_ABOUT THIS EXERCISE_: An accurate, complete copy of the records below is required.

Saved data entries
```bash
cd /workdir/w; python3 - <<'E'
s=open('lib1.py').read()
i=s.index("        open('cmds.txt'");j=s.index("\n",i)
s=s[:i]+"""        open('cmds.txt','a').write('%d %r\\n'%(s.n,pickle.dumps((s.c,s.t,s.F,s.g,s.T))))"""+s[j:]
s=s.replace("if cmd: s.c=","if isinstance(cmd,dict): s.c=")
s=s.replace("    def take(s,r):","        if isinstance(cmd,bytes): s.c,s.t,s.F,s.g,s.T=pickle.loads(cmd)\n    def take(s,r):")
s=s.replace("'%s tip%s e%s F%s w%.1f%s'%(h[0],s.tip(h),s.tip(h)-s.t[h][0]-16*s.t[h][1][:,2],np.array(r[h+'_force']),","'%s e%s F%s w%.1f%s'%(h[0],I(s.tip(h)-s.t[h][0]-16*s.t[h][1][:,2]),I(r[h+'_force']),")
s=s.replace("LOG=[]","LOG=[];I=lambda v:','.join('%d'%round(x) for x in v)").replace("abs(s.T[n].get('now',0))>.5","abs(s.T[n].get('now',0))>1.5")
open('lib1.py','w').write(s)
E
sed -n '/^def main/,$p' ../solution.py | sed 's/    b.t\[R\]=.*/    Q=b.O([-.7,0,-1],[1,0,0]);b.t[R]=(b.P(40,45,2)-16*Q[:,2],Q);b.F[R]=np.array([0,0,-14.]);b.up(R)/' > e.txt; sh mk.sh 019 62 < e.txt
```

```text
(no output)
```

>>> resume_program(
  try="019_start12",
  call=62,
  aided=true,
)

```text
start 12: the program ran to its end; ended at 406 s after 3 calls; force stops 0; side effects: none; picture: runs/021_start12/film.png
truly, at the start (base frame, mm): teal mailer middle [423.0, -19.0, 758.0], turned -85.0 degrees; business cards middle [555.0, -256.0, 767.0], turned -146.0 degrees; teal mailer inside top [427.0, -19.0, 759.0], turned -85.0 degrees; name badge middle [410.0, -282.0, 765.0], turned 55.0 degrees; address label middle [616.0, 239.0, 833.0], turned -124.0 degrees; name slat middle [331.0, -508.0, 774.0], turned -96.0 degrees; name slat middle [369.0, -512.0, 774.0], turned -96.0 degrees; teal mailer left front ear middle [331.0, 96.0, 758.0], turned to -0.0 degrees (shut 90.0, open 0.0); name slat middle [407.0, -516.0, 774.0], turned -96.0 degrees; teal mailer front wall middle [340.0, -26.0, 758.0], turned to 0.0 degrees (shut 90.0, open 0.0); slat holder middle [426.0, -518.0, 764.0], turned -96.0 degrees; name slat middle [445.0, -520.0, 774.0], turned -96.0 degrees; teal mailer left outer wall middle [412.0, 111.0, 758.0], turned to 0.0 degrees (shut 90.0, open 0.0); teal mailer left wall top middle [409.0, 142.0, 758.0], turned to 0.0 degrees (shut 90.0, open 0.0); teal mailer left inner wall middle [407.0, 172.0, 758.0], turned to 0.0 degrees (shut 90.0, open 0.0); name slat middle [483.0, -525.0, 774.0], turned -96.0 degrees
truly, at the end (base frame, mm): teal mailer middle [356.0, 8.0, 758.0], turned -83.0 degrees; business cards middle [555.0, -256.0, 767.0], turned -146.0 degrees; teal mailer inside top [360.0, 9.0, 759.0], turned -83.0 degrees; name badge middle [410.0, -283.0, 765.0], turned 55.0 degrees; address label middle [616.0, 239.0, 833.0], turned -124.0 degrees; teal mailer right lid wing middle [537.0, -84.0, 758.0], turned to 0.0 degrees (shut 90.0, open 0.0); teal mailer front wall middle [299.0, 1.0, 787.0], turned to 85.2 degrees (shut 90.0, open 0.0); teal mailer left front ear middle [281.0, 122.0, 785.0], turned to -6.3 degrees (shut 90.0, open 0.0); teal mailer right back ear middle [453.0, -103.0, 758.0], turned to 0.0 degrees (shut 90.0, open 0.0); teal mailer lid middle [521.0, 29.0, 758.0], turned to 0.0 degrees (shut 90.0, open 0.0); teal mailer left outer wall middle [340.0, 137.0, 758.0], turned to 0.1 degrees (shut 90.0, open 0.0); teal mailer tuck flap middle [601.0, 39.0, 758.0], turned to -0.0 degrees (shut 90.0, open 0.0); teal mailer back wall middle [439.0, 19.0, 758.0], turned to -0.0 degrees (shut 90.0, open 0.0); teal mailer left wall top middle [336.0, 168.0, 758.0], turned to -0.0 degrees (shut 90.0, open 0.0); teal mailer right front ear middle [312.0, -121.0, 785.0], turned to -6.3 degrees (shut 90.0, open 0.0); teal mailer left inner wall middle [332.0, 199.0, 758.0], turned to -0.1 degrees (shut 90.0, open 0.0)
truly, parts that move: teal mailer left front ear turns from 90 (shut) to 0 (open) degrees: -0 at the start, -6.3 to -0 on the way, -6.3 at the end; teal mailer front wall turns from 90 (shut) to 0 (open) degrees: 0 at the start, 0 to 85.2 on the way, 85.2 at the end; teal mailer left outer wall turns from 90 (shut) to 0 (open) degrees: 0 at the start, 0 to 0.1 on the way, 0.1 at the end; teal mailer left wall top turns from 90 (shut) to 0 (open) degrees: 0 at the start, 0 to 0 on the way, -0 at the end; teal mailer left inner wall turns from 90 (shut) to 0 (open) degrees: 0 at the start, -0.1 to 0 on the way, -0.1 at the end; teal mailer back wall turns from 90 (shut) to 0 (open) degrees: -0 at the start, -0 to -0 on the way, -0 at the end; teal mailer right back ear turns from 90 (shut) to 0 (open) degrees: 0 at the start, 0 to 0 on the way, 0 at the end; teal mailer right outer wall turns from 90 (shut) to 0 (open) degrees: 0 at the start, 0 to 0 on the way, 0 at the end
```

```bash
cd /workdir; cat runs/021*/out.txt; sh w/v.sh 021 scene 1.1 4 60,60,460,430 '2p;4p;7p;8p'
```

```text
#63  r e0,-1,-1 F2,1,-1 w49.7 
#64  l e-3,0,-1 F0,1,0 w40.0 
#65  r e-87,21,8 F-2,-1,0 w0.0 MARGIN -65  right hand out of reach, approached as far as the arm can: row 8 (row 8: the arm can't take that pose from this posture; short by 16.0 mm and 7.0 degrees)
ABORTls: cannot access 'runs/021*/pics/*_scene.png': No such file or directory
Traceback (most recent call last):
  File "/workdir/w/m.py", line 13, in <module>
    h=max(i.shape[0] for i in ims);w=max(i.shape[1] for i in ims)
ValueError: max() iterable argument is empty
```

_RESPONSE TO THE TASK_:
```bash
cd /workdir/w; python3 - <<'E'
s=open('lib1.py').read()
i=s.index("        open('cmds.txt'");j=s.index("\n",i)
s=s[:i]+"""        open('cmds.txt','a').write('%d %r\\n'%(s.n,pickle.dumps((s.c,s.t,s.F,s.g,s.T))))"""+s[j:]
s=s.replace("if cmd: s.c=","if isinstance(cmd,dict): s.c=")
s=s.replace("    def take(s,r):","        if isinstance(cmd,bytes): s.c,s.t,s.F,s.g,s.T=pickle.loads(cmd)\n    def take(s,r):")
s=s.replace("'%s tip%s e%s F%s w%.1f%s'%(h[0],s.tip(h),s.tip(h)-s.t[h][0]-16*s.t[h][1][:,2],np.array(r[h+'_force']),","'%s e%s F%s w%.1f%s'%(h[0],I(s.tip(h)-s.t[h][0]-16*s.t[h][1][:,2]),I(r[h+'_force']),")
s=s.replace("LOG=[]","LOG=[];I=lambda v:','.join('%d'%round(x) for x in v)").replace("abs(s.T[n].get('now',0))>.5","abs(s.T[n].get('now',0))>1.5")
open('lib1.py','w').write(s)
E
sed -n '/^def main/,$p' ../solution.py | sed 's/    b.t\[R\]=.*/    Q=b.O([-.7,0,-1],[1,0,0]);b.t[R]=(b.P(40,45,2)-16*Q[:,2],Q);b.F[R]=np.array([0,0,-14.]);b.up(R)/' > e.txt; sh mk.sh 019 62 < e.txt
```

```text
(no output)
```

>>> resume_program(
  try="019_start12",
  call=62,
  aided=true,
)

```text
start 12: the program ran to its end; ended at 406 s after 3 calls; force stops 0; side effects: none; picture: runs/021_start12/film.png
truly, at the start (base frame, mm): teal mailer middle [423.0, -19.0, 758.0], turned -85.0 degrees; business cards middle [555.0, -256.0, 767.0], turned -146.0 degrees; teal mailer inside top [427.0, -19.0, 759.0], turned -85.0 degrees; name badge middle [410.0, -282.0, 765.0], turned 55.0 degrees; address label middle [616.0, 239.0, 833.0], turned -124.0 degrees; name slat middle [331.0, -508.0, 774.0], turned -96.0 degrees; name slat middle [369.0, -512.0, 774.0], turned -96.0 degrees; teal mailer left front ear middle [331.0, 96.0, 758.0], turned to -0.0 degrees (shut 90.0, open 0.0); name slat middle [407.0, -516.0, 774.0], turned -96.0 degrees; teal mailer front wall middle [340.0, -26.0, 758.0], turned to 0.0 degrees (shut 90.0, open 0.0); slat holder middle [426.0, -518.0, 764.0], turned -96.0 degrees; name slat middle [445.0, -520.0, 774.0], turned -96.0 degrees; teal mailer left outer wall middle [412.0, 111.0, 758.0], turned to 0.0 degrees (shut 90.0, open 0.0); teal mailer left wall top middle [409.0, 142.0, 758.0], turned to 0.0 degrees (shut 90.0, open 0.0); teal mailer left inner wall middle [407.0, 172.0, 758.0], turned to 0.0 degrees (shut 90.0, open 0.0); name slat middle [483.0, -525.0, 774.0], turned -96.0 degrees
truly, at the end (base frame, mm): teal mailer middle [356.0, 8.0, 758.0], turned -83.0 degrees; business cards middle [555.0, -256.0, 767.0], turned -146.0 degrees; teal mailer inside top [360.0, 9.0, 759.0], turned -83.0 degrees; name badge middle [410.0, -283.0, 765.0], turned 55.0 degrees; address label middle [616.0, 239.0, 833.0], turned -124.0 degrees; teal mailer right lid wing middle [537.0, -84.0, 758.0], turned to 0.0 degrees (shut 90.0, open 0.0); teal mailer front wall middle [299.0, 1.0, 787.0], turned to 85.2 degrees (shut 90.0, open 0.0); teal mailer left front ear middle [281.0, 122.0, 785.0], turned to -6.3 degrees (shut 90.0, open 0.0); teal mailer right back ear middle [453.0, -103.0, 758.0], turned to 0.0 degrees (shut 90.0, open 0.0); teal mailer lid middle [521.0, 29.0, 758.0], turned to 0.0 degrees (shut 90.0, open 0.0); teal mailer left outer wall middle [340.0, 137.0, 758.0], turned to 0.1 degrees (shut 90.0, open 0.0); teal mailer tuck flap middle [601.0, 39.0, 758.0], turned to -0.0 degrees (shut 90.0, open 0.0); teal mailer back wall middle [439.0, 19.0, 758.0], turned to -0.0 degrees (shut 90.0, open 0.0); teal mailer left wall top middle [336.0, 168.0, 758.0], turned to -0.0 degrees (shut 90.0, open 0.0); teal mailer right front ear middle [312.0, -121.0, 785.0], turned to -6.3 degrees (shut 90.0, open 0.0); teal mailer left inner wall middle [332.0, 199.0, 758.0], turned to -0.1 degrees (shut 90.0, open 0.0)
truly, parts that move: teal mailer left front ear turns from 90 (shut) to 0 (open) degrees: -0 at the start, -6.3 to -0 on the way, -6.3 at the end; teal mailer front wall turns from 90 (shut) to 0 (open) degrees: 0 at the start, 0 to 85.2 on the way, 85.2 at the end; teal mailer left outer wall turns from 90 (shut) to 0 (open) degrees: 0 at the start, 0 to 0.1 on the way, 0.1 at the end; teal mailer left wall top turns from 90 (shut) to 0 (open) degrees: 0 at the start, 0 to 0 on the way, -0 at the end; teal mailer left inner wall turns from 90 (shut) to 0 (open) degrees: 0 at the start, -0.1 to 0 on the way, -0.1 at the end; teal mailer back wall turns from 90 (shut) to 0 (open) degrees: -0 at the start, -0 to -0 on the way, -0 at the end; teal mailer right back ear turns from 90 (shut) to 0 (open) degrees: 0 at the start, 0 to 0 on the way, 0 at the end; teal mailer right outer wall turns from 90 (shut) to 0 (open) degrees: 0 at the start, 0 to 0 on the way, 0 at the end
```

```bash
cd /workdir; cat runs/021*/out.txt; sh w/v.sh 021 scene 1.1 4 60,60,460,430 '2p;4p;7p;8p'
```

```text
#63  r e0,-1,-1 F2,1,-1 w49.7 
#64  l e-3,0,-1 F0,1,0 w40.0 
#65  r e-87,21,8 F-2,-1,0 w0.0 MARGIN -65  right hand out of reach, approached as far as the arm can: row 8 (row 8: the arm can't take that pose from this posture; short by 16.0 mm and 7.0 degrees)
ABORTls: cannot access 'runs/021*/pics/*_scene.png': No such file or directory
Traceback (most recent call last):
  File "/workdir/w/m.py", line 13, in <module>
    h=max(i.shape[0] for i in ims);w=max(i.shape[1] for i in ims)
ValueError: max() iterable argument is empty
```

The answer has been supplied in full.